Vitaminas e minerais no tratamento do COVID-19: O que sabemos e o precisaríamos saber


É a primeira vez na história que uma epidemia emerge numa sociedade com tecnologias informativas e de fácil acesso, o que pode auxiliar no enfretamento do quadro pandêmico, mas também, infelizmente, repercutir em informações erradas, desconexas e confusas, inclusive quanto a COVID-19, alimentação e nutrição.

Sabe-se que nossos hábitos alimentares impactam o nosso sistema imunológico, podendo aumentar suscetibilidade a doenças assim como preveni-las. As principais repercussões entre a relação da nutrição com o sistema imune se dão pela ação de nutrientes, vitaminas e minerais, permitindo a modulação de marcadores sistêmicos da função celular e inflamatória.

Artigos vem sugerindo intervenções nutricionais no manejo da infecção viral por COVID-19 baseados nas ações das vitaminas do complexo A, B, C, D; minerais como Selênio, Zinco, Ferro e de ácidos graxo como Ômega 3. Tais publicações, especulam os efeitos terapêuticos desses compostos a partir de pesquisas com base em outras infecções (como HIV, malária, diarreias etc.), influenzas e inclusive na própria SARS e MARS em outras espécies. As revisões acerca do tema, principalmente, correlacionam as funções imunes desses nutrientes com as disfunções mais agravantes e persistentes causadas pelo coronavírus, como a disfunção respiratória e a infecção generalizada (SEPSE).

Em suma, alguns estudos pré-clínicos e ensaios randomizados citados por essas revisões apontam que essas vitaminas e minerais demonstram efeitos na diminuição de replicação viral (vitamina A), melhora nas defesas antioxidantes (Vitamina C, E, Selênio, Ferro), estímulo para produção de novas células imunes (Vitamina D, Zinco) e efeitos anti-inflamatórias (ômega 3). O que de fato, não é nenhuma novidade. Já é bem documentado que em quadros de infecções, a má nutrição e deficiência vitamínica está atrelada a piora na resposta imunológica frente as injúrias.

A principal questão que ainda não foi respondida é então, quais seriam as quantidades seguras recomendadas de ingestão diária, com efeito terapêutico, dessas vitaminas e minerais para estes pacientes (críticos e não críticos) que estão em tratamento de COVID-19? tendo em vista, outros pontos chaves como (1) as caraterísticas individuais como estado nutricional, faixa-etária, sexo, doenças de base, etc.; (2) progressão e gravidade da doença (3) necessidade de terapias nutricionais parenterais e/ou enterais (4) composição de dietas enterais em sistemas fechados e abertos (5) manuseio e fabricação das dietas enterais, e também, dos compostos parenterais.
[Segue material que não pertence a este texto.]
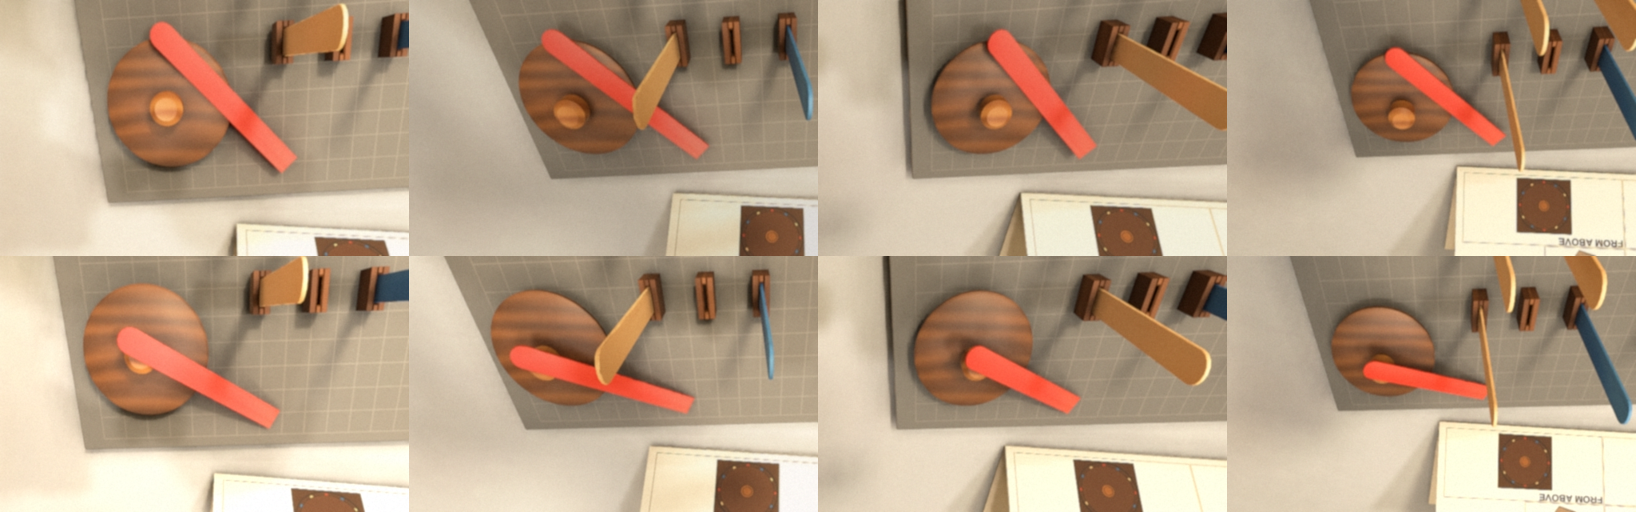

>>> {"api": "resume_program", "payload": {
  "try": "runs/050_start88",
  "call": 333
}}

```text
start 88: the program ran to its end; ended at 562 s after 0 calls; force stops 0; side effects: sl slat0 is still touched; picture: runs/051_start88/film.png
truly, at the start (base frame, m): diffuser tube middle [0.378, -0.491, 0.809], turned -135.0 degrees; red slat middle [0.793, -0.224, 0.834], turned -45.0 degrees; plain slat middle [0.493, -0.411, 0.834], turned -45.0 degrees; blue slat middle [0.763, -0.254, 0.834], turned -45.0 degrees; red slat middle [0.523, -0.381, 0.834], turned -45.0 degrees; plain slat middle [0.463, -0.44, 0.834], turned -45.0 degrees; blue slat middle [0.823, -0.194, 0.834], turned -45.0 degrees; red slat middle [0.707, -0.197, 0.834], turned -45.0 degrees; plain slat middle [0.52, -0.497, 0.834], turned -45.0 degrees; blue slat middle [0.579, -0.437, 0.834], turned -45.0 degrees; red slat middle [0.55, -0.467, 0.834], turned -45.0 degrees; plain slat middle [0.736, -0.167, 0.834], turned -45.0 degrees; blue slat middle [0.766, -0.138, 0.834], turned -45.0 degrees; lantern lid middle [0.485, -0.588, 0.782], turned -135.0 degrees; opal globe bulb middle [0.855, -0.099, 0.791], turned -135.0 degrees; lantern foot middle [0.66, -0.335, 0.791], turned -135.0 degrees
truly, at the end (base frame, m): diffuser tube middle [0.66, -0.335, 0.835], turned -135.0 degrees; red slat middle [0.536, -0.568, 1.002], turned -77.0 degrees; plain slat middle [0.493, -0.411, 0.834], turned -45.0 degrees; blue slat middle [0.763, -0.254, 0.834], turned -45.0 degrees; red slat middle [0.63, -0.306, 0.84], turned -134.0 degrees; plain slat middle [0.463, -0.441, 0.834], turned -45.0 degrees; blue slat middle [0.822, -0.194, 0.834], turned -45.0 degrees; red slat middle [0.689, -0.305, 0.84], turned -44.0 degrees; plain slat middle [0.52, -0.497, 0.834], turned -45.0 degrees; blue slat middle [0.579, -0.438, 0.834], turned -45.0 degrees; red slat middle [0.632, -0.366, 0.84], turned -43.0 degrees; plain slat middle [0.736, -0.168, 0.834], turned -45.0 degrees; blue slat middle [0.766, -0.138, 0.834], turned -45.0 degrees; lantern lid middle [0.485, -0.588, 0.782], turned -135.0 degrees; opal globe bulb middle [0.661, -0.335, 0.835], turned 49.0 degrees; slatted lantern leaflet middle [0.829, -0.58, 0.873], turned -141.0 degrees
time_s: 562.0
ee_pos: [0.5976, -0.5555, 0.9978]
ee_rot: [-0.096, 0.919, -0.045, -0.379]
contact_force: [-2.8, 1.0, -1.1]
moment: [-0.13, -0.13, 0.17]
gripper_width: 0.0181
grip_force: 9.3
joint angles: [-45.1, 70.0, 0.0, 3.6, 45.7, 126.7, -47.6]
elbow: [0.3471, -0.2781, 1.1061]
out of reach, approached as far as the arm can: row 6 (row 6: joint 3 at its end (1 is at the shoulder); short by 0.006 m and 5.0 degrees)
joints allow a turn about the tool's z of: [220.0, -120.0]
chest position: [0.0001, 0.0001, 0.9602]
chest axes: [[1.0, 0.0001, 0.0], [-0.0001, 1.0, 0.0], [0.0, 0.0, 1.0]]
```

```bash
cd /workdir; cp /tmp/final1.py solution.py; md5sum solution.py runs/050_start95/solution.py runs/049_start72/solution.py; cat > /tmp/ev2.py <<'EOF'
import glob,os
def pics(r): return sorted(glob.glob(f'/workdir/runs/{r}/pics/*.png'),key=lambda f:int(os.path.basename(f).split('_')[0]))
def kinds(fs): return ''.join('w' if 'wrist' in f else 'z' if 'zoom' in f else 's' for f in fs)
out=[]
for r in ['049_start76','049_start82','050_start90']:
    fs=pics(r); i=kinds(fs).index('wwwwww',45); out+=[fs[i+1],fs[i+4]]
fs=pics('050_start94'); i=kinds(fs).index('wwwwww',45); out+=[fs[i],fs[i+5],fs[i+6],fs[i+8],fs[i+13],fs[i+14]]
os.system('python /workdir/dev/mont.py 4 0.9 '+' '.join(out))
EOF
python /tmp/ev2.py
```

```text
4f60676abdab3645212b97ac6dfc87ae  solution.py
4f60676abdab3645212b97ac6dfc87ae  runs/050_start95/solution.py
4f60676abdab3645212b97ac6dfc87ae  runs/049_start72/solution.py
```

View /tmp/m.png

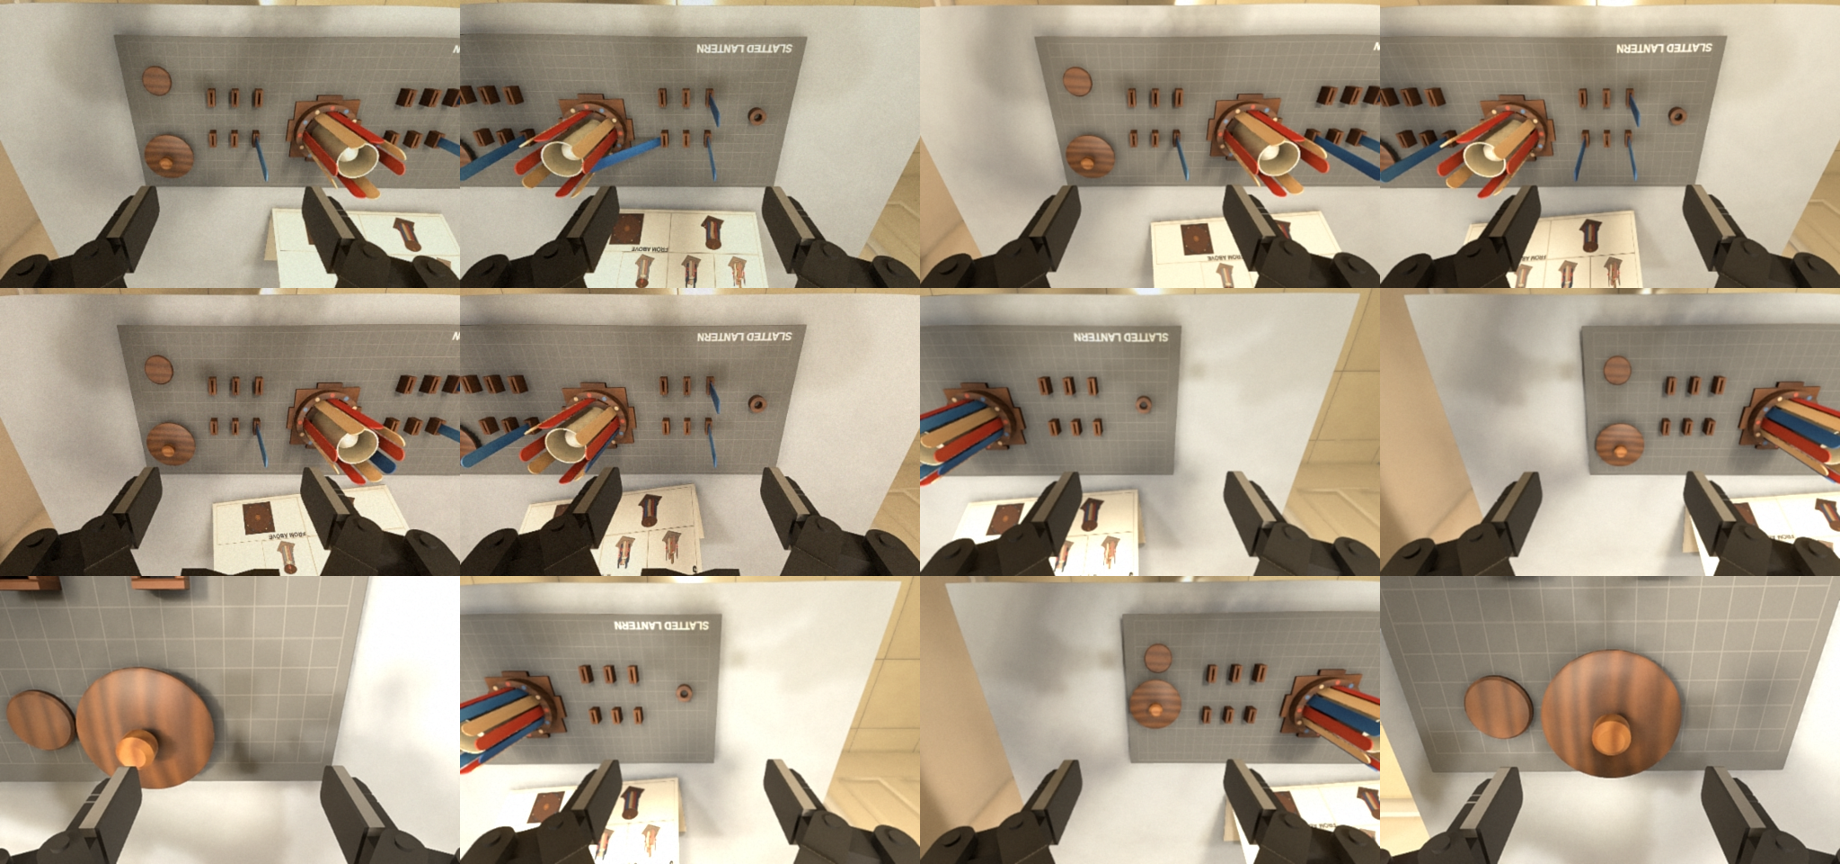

Já que, usualmente, as terapias nutricionais para pacientes críticos, como aqueles que necessitam de cuidados especiais em CTIs (centros de terapias intensivas) abrangem uma série de reponsabilidades e cuidados fornecidos pelos serviços de nutrição e dietética juntamente com os serviços de assistência farmacêutica.

Para além, a pesquisa no campo da nutrição aplicada a imunologia nos mostra oportunidades, mas grandes desafios no estabelecimento de estudos clínicos, de caso e observacionais com base nos padrões alimentares e na repercussão dos efeitos de certos nutrientes no contexto de doenças alérgicas, autoimunes e virais. A maior parte das evidencias ainda não conseguem abranger a complexidade dos eventos imune inflamatórios que são mediados por esses nutrientes, tendo em vista que essas interações são dependentes de fatores como os padrões alimentares já adotados, a composição majoritária da dieta, microbiota intestinal e as modificações epigenéticas e celulares causadas pela doença no próprio hospedeiro.

Sendo assim, até o momento, não há artigos e consensos clínicos afirmando o potencial terapêutico de vitaminas e minerais na COVID-19. Todavia, uma alimentação e/ou suplementação alimentar que forneça o que já é recomendando de vitaminas e minerais pela ANVISA (Agência Nacional de Vigilância Sanitária) e pelas DRIS (dietary reference intakes), exercerá um papel imunomodulador benéfico. Desse modo, ofertar essas recomendações se torna crucial para a manutenção do estado nutricional dos pacientes durante o tratamento. Sendo esse processo, calculado, ofertado e monitorado a partir das premissas da terapia nutricional por profissionais da área.

Mas afinal de contas, pensando não na ação terapêutica, mas de prevenção: A alimentação pode prevenir o contágio do COVID-19? Não. Não existem evidencias que mostram que alimentos, nutrientes, vitaminas, minerais ou compostos alimentaras sejam capazes de inibir o contágio da doença. O que se sabe é que o estado nutricional do hospedeiro pode ser um fator contribuinte para a melhora ou priora do prognostico. Mas isso não significa estar imune a infecção, caso venha a se contagiar.

Nesse quesito, o conselho federal de nutricionistas (CFN) divulgou uma nota atentando a população e profissionais sobre o que está sendo preconizado acerca de alimentação e nutrição, e, outra nota alertando a população sobre notícias falsas que circulam (fake news). Para além, a ASBRAN (associação brasileira de alimentação e nutrição) elaborou um Guia para Alimentação Saudável em Tempos de COVID-19, com inúmeras informações, ilustrações, dicas e orientações acerca de alimentação e nutrição nesse período.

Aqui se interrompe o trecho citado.